Le Congo est le cœur battant du cobalt mondial. Les ressources sont nombreuses et elles suscitent la convoitise des grandes puissances. Les compagnies chinoises sont de plus en plus présentes au Congo, assurant l’extraction et le raffinage du cobalt.
En 2023, environ 74 % du cobalt extrait dans le monde provenait de son Copperbelt (Lualaba et Haut-Katanga). La majeure partie de ce cobalt est ensuite raffinée en Chine, avant d’alimenter les batteries pour véhicules électriques (VE), électroniques et superalliages aéronautiques.
Où et comment on extrait le cobalt
Le cobalt congolais est principalement un sous-produit de l’extraction du cuivre, dans de grands complexes industriels (Tenke Fungurume, Kisanfu, Kamoto, Mutanda, Metalkol, etc.). À côté de ce secteur dit « industriel », la production artisanale et à petite échelle (ASM) subsiste, notamment autour de Kolwezi. Elle représenterait de l’ordre de 10 à 20 % de l’offre congolaise et mobilise des dizaines de milliers de travailleurs.
Un cadre légal en mutation
En 2018, la RDC a révisé son Code minier : les minerais « stratégiques », dont le cobalt, supportent désormais une redevance pouvant atteindre 10 %, et une taxe sur « super-profits » s’applique en cas de flambée des prix. Objectif affiché : mieux capter la rente minière et renforcer la souveraineté économique.
Pour organiser le segment artisanal, Kinshasa a créé en 2019, l’Entreprise Générale du Cobalt (EGC), filiale de Gécamines, dotée d’un monopole légal d’achat et de commercialisation du cobalt ASM. Après des débuts hésitants, Gécamines a attribué en 2024 cinq blocs miniers à l’EGC afin de lancer des sites pilotes sous normes de sécurité, traçabilité et protection sociale.
Conditions sociales : progrès fragiles, risques persistants
Le secteur ASM s’accompagne de risques criants : travail des enfants, chutes en galerie, effondrements, exposition chronique aux poussières et aux métaux lourds. Si les autorités ont lancé en 2022-2023 un système de suivi et de remédiation du travail des enfants sur des sites pilotes, les rapports internationaux estiment que les avancées restent partielles et qu’un effort soutenu est nécessaire pour protéger les enfants et offrir des alternatives éducatives et économiques.

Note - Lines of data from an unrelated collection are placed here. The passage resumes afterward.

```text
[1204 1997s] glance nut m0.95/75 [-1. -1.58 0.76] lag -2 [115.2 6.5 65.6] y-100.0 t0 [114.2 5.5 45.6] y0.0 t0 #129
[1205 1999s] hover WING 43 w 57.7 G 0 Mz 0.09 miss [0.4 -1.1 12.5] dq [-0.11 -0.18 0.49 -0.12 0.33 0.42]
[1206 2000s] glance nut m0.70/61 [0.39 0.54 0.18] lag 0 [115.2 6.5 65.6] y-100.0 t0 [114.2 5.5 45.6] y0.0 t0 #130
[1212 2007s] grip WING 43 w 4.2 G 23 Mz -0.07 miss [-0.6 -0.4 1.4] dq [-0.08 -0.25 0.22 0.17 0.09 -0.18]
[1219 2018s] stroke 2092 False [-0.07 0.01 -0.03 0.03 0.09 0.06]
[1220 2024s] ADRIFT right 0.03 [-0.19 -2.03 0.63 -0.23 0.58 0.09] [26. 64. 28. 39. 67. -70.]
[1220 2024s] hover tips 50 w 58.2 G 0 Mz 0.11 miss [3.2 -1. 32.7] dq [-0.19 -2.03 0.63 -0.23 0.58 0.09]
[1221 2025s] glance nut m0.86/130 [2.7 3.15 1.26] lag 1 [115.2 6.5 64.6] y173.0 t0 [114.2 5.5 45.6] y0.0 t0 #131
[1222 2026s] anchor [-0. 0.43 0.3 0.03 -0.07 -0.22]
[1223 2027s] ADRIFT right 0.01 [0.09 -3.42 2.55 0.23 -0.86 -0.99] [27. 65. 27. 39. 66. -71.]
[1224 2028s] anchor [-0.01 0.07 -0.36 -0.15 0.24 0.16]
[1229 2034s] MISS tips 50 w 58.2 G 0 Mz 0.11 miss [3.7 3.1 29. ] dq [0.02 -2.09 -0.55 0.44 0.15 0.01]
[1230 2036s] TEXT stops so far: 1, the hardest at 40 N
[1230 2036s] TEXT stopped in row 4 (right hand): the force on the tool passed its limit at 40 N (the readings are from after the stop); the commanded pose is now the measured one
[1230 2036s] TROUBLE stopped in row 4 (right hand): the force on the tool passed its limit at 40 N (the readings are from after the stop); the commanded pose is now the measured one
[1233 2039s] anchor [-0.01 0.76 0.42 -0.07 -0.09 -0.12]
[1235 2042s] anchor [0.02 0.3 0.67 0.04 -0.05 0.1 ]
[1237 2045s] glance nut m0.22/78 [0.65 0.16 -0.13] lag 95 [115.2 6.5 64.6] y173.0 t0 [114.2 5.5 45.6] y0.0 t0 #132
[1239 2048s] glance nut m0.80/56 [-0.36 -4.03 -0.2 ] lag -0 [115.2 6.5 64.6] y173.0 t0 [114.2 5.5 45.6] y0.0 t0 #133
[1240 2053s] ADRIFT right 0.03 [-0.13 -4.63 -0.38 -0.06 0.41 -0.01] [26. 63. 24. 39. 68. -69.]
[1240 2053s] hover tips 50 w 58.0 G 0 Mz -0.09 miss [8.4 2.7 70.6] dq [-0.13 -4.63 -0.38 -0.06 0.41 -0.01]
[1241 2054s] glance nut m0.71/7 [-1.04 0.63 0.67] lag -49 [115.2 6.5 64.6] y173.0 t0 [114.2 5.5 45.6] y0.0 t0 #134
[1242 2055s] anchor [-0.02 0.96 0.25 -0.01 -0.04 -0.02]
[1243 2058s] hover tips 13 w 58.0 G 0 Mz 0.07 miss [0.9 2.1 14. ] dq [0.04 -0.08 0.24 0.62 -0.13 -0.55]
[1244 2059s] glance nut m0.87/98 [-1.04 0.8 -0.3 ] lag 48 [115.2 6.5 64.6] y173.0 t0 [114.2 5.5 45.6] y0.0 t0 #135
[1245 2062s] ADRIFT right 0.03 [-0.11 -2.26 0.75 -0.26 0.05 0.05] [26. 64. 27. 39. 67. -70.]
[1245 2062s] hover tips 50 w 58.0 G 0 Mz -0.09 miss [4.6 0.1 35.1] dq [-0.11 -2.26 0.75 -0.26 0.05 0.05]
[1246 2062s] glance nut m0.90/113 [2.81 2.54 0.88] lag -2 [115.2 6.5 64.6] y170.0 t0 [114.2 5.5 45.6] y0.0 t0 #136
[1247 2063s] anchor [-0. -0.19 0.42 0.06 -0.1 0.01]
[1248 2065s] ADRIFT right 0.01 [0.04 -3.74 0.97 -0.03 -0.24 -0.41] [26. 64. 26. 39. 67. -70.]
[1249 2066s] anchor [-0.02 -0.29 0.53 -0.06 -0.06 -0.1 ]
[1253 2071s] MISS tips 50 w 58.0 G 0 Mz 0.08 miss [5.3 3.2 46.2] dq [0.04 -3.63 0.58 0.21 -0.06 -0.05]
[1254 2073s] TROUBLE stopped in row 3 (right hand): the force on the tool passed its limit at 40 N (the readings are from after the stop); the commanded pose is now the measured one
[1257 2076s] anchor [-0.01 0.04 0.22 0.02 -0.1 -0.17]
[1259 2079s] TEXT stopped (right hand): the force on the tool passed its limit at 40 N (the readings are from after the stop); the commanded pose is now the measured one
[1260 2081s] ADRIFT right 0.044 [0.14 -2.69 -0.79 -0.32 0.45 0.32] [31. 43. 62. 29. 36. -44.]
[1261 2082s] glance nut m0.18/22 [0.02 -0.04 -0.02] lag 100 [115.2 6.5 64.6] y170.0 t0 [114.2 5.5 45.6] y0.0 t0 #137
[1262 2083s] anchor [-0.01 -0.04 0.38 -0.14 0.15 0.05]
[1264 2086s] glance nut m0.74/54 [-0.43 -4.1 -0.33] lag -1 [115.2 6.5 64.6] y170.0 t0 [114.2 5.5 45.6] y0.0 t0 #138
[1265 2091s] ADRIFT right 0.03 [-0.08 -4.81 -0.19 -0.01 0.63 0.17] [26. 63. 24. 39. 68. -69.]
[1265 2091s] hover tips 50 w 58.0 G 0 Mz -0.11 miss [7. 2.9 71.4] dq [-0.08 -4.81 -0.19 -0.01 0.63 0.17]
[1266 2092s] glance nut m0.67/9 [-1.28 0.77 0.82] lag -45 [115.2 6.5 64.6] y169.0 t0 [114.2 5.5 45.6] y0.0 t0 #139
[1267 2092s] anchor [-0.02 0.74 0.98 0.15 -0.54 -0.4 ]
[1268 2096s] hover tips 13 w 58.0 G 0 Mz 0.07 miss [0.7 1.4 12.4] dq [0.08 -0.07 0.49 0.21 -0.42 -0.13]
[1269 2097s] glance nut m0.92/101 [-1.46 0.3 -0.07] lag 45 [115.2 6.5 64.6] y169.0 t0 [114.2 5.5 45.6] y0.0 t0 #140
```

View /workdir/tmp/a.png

Sur le plan sanitaire et environnemental, des études épidémiologiques autour de Kolwezi ont établi des niveaux élevés de cobalt dans les urines des habitants proches des mines et suggèrent des liens avec des malformations congénitales ; d’autres travaux documentent la contamination des eaux et des sols. Ces résultats étayent l’urgence d’un meilleur contrôle des poussières, des rejets et des haldes de stériles.
Le rôle de la Chine
Après les pics de 2018 et 2022, le cobalt a connu une phase de sur-offre : la montée en puissance de la RDC et, dans une moindre mesure, de l’Indonésie (cobalt issu des projets nickel HPAL) a pesé sur les prix en 2024-2025.
Parallèlement, la montée de la chimie LFP, sans cobalt, dans une partie des VE freine la croissance de la demande… même si le cobalt reste clé pour les NMC à haute densité et les superalliages aéronautiques. Malgré ce contexte, la demande mondiale a dépassé 200 000 t en 2024, tirée par les batteries.
Dans ce tableau, la Chine conserve une position dominante dans le raffinage et pèse de plus en plus lourd via ses groupes miniers actifs en RDC ; la majorité du cobalt congolais semi-raffiné est traitée dans des usines chinoises. Cette concentration renforce les dépendances géopolitiques des filières occidentales.
Infrastructures et géopolitique régionales
Réduire les coûts logistiques et diversifier les routes d’exportation est devenu un enjeu stratégique. Le corridor de Lobito (Angola-RDC-Zambie), soutenu par des partenaires occidentaux et africains, vise à offrir une liaison ferroviaire vers l’Atlantique pour le cuivre-cobalt, diminuant la dépendance aux itinéraires actuels et les empreintes environnementales du transport routier.